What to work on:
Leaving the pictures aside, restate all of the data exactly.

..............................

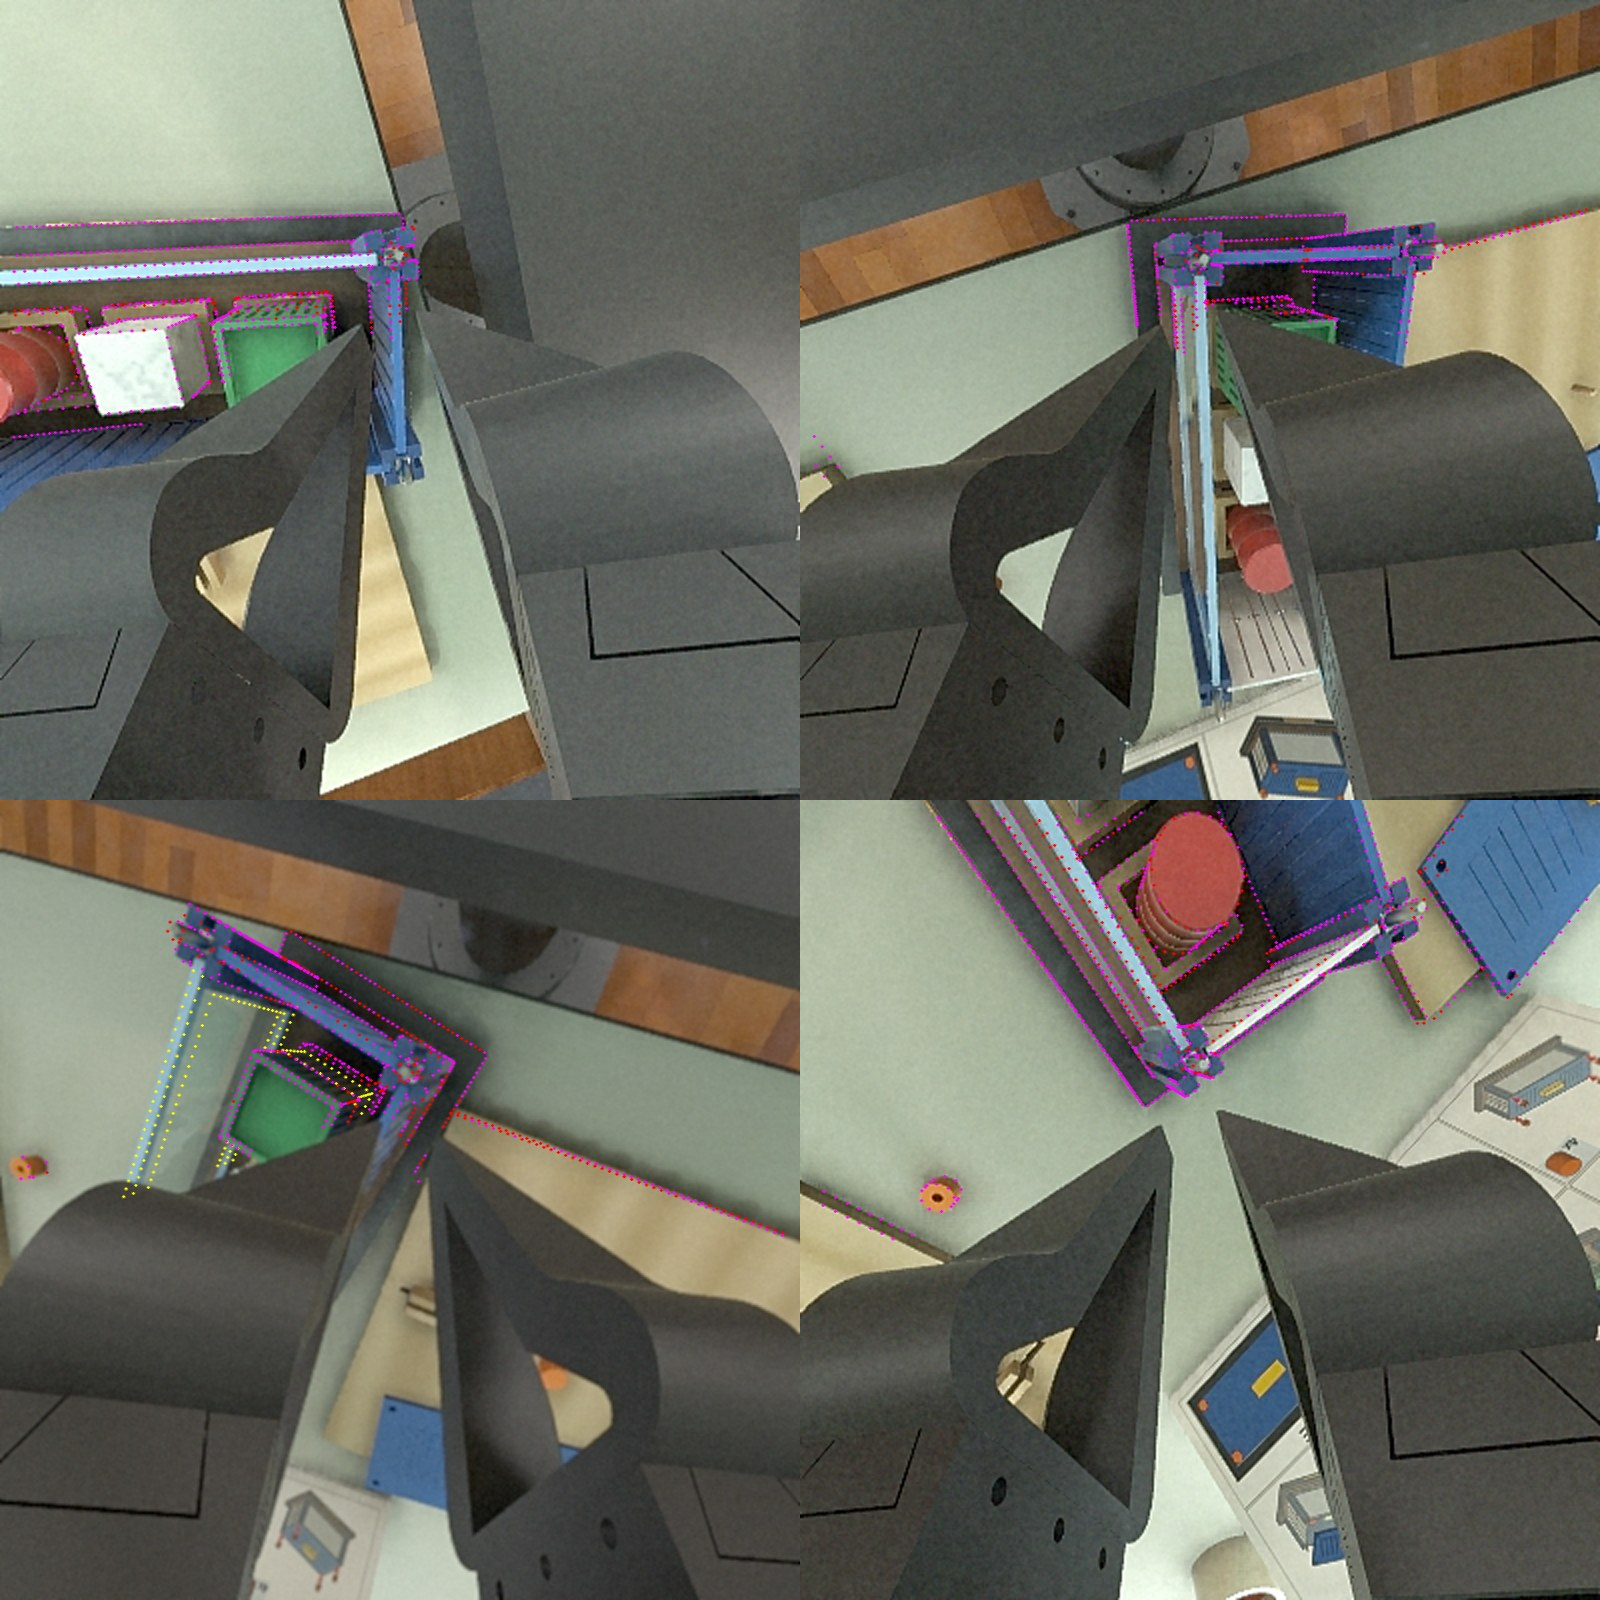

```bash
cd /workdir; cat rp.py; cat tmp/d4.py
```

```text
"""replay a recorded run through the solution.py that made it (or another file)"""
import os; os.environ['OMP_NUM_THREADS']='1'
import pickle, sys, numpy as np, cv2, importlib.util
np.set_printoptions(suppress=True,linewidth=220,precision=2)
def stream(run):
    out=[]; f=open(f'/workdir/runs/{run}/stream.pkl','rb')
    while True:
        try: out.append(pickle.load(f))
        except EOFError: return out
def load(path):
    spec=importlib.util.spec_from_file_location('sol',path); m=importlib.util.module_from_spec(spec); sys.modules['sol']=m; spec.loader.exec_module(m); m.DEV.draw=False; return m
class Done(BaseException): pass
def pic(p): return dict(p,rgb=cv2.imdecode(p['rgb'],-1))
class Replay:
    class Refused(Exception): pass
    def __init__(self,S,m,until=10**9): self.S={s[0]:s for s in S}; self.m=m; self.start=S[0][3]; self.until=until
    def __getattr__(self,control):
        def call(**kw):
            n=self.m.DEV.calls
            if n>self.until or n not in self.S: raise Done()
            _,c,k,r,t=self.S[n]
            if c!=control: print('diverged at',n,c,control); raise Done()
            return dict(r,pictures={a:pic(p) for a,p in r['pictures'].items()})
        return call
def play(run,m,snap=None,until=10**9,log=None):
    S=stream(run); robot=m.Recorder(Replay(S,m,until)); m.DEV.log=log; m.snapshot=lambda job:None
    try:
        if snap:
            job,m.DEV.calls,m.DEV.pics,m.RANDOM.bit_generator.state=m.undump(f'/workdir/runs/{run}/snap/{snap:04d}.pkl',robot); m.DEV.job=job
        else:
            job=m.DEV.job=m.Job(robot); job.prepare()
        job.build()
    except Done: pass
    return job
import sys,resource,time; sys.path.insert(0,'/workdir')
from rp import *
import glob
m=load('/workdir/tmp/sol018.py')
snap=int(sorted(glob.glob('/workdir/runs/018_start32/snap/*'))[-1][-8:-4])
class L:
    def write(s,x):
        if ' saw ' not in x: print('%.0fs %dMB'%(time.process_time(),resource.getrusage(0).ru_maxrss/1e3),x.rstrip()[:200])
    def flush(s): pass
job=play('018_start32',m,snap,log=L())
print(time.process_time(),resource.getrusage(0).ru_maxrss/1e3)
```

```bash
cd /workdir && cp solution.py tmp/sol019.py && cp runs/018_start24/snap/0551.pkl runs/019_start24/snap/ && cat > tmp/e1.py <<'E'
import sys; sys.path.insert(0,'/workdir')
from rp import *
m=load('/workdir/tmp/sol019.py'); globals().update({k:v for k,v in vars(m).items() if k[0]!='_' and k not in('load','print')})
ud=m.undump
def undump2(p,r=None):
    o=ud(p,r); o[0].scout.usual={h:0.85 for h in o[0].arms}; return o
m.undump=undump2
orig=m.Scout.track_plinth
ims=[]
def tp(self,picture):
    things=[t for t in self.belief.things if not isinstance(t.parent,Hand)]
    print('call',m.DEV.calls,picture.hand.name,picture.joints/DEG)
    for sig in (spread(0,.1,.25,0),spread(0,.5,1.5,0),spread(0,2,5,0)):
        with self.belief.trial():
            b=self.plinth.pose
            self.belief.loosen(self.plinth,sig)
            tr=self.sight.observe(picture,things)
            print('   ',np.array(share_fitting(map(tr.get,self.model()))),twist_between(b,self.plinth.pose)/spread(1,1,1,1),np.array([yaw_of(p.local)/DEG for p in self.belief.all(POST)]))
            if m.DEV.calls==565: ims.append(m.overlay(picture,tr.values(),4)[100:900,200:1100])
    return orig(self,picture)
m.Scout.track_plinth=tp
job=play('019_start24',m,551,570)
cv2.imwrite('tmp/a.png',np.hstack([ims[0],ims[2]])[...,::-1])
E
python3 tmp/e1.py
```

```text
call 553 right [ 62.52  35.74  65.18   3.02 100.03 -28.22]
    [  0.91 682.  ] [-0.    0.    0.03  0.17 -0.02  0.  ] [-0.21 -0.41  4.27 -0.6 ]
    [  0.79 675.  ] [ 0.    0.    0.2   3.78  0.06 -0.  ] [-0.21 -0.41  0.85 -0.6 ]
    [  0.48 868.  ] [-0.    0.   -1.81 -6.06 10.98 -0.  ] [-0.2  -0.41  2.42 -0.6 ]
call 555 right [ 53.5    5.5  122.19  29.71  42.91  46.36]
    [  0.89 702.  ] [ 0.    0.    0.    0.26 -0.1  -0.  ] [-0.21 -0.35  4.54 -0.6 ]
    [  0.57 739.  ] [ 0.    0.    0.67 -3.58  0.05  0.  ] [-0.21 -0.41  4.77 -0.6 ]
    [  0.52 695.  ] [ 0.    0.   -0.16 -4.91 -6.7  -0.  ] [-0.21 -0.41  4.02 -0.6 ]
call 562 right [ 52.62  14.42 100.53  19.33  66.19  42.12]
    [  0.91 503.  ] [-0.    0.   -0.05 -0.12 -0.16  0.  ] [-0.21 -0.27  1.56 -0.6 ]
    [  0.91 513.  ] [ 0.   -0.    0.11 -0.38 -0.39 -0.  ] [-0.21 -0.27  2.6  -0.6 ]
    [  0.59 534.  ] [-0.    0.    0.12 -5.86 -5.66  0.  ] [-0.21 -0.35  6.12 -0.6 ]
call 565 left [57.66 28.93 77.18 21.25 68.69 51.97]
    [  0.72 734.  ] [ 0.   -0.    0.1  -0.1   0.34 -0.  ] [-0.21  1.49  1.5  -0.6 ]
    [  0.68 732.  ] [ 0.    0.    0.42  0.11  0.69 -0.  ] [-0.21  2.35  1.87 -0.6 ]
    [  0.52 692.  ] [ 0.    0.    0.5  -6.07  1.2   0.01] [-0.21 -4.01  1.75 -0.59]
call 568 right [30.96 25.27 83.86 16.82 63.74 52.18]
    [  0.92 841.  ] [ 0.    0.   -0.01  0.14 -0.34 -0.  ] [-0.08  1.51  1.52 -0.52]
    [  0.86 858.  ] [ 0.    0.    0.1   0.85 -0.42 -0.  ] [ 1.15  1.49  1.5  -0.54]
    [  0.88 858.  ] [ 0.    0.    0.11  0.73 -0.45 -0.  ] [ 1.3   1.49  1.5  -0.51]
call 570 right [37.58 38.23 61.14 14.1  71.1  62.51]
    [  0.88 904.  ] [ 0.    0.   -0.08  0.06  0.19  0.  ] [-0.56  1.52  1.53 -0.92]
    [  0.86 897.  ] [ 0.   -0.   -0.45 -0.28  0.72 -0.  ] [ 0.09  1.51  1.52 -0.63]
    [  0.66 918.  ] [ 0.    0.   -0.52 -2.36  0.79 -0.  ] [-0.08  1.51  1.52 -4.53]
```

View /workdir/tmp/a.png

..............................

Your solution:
```bash
cd /workdir; cat rp.py; cat tmp/d4.py
```

```text
"""replay a recorded run through the solution.py that made it (or another file)"""
import os; os.environ['OMP_NUM_THREADS']='1'
import pickle, sys, numpy as np, cv2, importlib.util
np.set_printoptions(suppress=True,linewidth=220,precision=2)
def stream(run):
    out=[]; f=open(f'/workdir/runs/{run}/stream.pkl','rb')
    while True:
        try: out.append(pickle.load(f))
        except EOFError: return out
def load(path):
    spec=importlib.util.spec_from_file_location('sol',path); m=importlib.util.module_from_spec(spec); sys.modules['sol']=m; spec.loader.exec_module(m); m.DEV.draw=False; return m
class Done(BaseException): pass
def pic(p): return dict(p,rgb=cv2.imdecode(p['rgb'],-1))
class Replay:
    class Refused(Exception): pass
    def __init__(self,S,m,until=10**9): self.S={s[0]:s for s in S}; self.m=m; self.start=S[0][3]; self.until=until
    def __getattr__(self,control):
        def call(**kw):
            n=self.m.DEV.calls
            if n>self.until or n not in self.S: raise Done()
            _,c,k,r,t=self.S[n]
            if c!=control: print('diverged at',n,c,control); raise Done()
            return dict(r,pictures={a:pic(p) for a,p in r['pictures'].items()})
        return call
def play(run,m,snap=None,until=10**9,log=None):
    S=stream(run); robot=m.Recorder(Replay(S,m,until)); m.DEV.log=log; m.snapshot=lambda job:None
    try:
        if snap:
            job,m.DEV.calls,m.DEV.pics,m.RANDOM.bit_generator.state=m.undump(f'/workdir/runs/{run}/snap/{snap:04d}.pkl',robot); m.DEV.job=job
        else:
            job=m.DEV.job=m.Job(robot); job.prepare()
        job.build()
    except Done: pass
    return job
import sys,resource,time; sys.path.insert(0,'/workdir')
from rp import *
import glob
m=load('/workdir/tmp/sol018.py')
snap=int(sorted(glob.glob('/workdir/runs/018_start32/snap/*'))[-1][-8:-4])
class L:
    def write(s,x):
        if ' saw ' not in x: print('%.0fs %dMB'%(time.process_time(),resource.getrusage(0).ru_maxrss/1e3),x.rstrip()[:200])
    def flush(s): pass
job=play('018_start32',m,snap,log=L())
print(time.process_time(),resource.getrusage(0).ru_maxrss/1e3)
```

```bash
cd /workdir && cp solution.py tmp/sol019.py && cp runs/018_start24/snap/0551.pkl runs/019_start24/snap/ && cat > tmp/e1.py <<'E'
import sys; sys.path.insert(0,'/workdir')
from rp import *
m=load('/workdir/tmp/sol019.py'); globals().update({k:v for k,v in vars(m).items() if k[0]!='_' and k not in('load','print')})
ud=m.undump
def undump2(p,r=None):
    o=ud(p,r); o[0].scout.usual={h:0.85 for h in o[0].arms}; return o
m.undump=undump2
orig=m.Scout.track_plinth
ims=[]
def tp(self,picture):
    things=[t for t in self.belief.things if not isinstance(t.parent,Hand)]
    print('call',m.DEV.calls,picture.hand.name,picture.joints/DEG)
    for sig in (spread(0,.1,.25,0),spread(0,.5,1.5,0),spread(0,2,5,0)):
        with self.belief.trial():
            b=self.plinth.pose
            self.belief.loosen(self.plinth,sig)
            tr=self.sight.observe(picture,things)
            print('   ',np.array(share_fitting(map(tr.get,self.model()))),twist_between(b,self.plinth.pose)/spread(1,1,1,1),np.array([yaw_of(p.local)/DEG for p in self.belief.all(POST)]))
            if m.DEV.calls==565: ims.append(m.overlay(picture,tr.values(),4)[100:900,200:1100])
    return orig(self,picture)
m.Scout.track_plinth=tp
job=play('019_start24',m,551,570)
cv2.imwrite('tmp/a.png',np.hstack([ims[0],ims[2]])[...,::-1])
E
python3 tmp/e1.py
```

```text
call 553 right [ 62.52  35.74  65.18   3.02 100.03 -28.22]
    [  0.91 682.  ] [-0.    0.    0.03  0.17 -0.02  0.  ] [-0.21 -0.41  4.27 -0.6 ]
    [  0.79 675.  ] [ 0.    0.    0.2   3.78  0.06 -0.  ] [-0.21 -0.41  0.85 -0.6 ]
    [  0.48 868.  ] [-0.    0.   -1.81 -6.06 10.98 -0.  ] [-0.2  -0.41  2.42 -0.6 ]
call 555 right [ 53.5    5.5  122.19  29.71  42.91  46.36]
    [  0.89 702.  ] [ 0.    0.    0.    0.26 -0.1  -0.  ] [-0.21 -0.35  4.54 -0.6 ]
    [  0.57 739.  ] [ 0.    0.    0.67 -3.58  0.05  0.  ] [-0.21 -0.41  4.77 -0.6 ]
    [  0.52 695.  ] [ 0.    0.   -0.16 -4.91 -6.7  -0.  ] [-0.21 -0.41  4.02 -0.6 ]
call 562 right [ 52.62  14.42 100.53  19.33  66.19  42.12]
    [  0.91 503.  ] [-0.    0.   -0.05 -0.12 -0.16  0.  ] [-0.21 -0.27  1.56 -0.6 ]
    [  0.91 513.  ] [ 0.   -0.    0.11 -0.38 -0.39 -0.  ] [-0.21 -0.27  2.6  -0.6 ]
    [  0.59 534.  ] [-0.    0.    0.12 -5.86 -5.66  0.  ] [-0.21 -0.35  6.12 -0.6 ]
call 565 left [57.66 28.93 77.18 21.25 68.69 51.97]
    [  0.72 734.  ] [ 0.   -0.    0.1  -0.1   0.34 -0.  ] [-0.21  1.49  1.5  -0.6 ]
    [  0.68 732.  ] [ 0.    0.    0.42  0.11  0.69 -0.  ] [-0.21  2.35  1.87 -0.6 ]
    [  0.52 692.  ] [ 0.    0.    0.5  -6.07  1.2   0.01] [-0.21 -4.01  1.75 -0.59]
call 568 right [30.96 25.27 83.86 16.82 63.74 52.18]
    [  0.92 841.  ] [ 0.    0.   -0.01  0.14 -0.34 -0.  ] [-0.08  1.51  1.52 -0.52]
    [  0.86 858.  ] [ 0.    0.    0.1   0.85 -0.42 -0.  ] [ 1.15  1.49  1.5  -0.54]
    [  0.88 858.  ] [ 0.    0.    0.11  0.73 -0.45 -0.  ] [ 1.3   1.49  1.5  -0.51]
call 570 right [37.58 38.23 61.14 14.1  71.1  62.51]
    [  0.88 904.  ] [ 0.    0.   -0.08  0.06  0.19  0.  ] [-0.56  1.52  1.53 -0.92]
    [  0.86 897.  ] [ 0.   -0.   -0.45 -0.28  0.72 -0.  ] [ 0.09  1.51  1.52 -0.63]
    [  0.66 918.  ] [ 0.    0.   -0.52 -2.36  0.79 -0.  ] [-0.08  1.51  1.52 -4.53]
```

View /workdir/tmp/a.png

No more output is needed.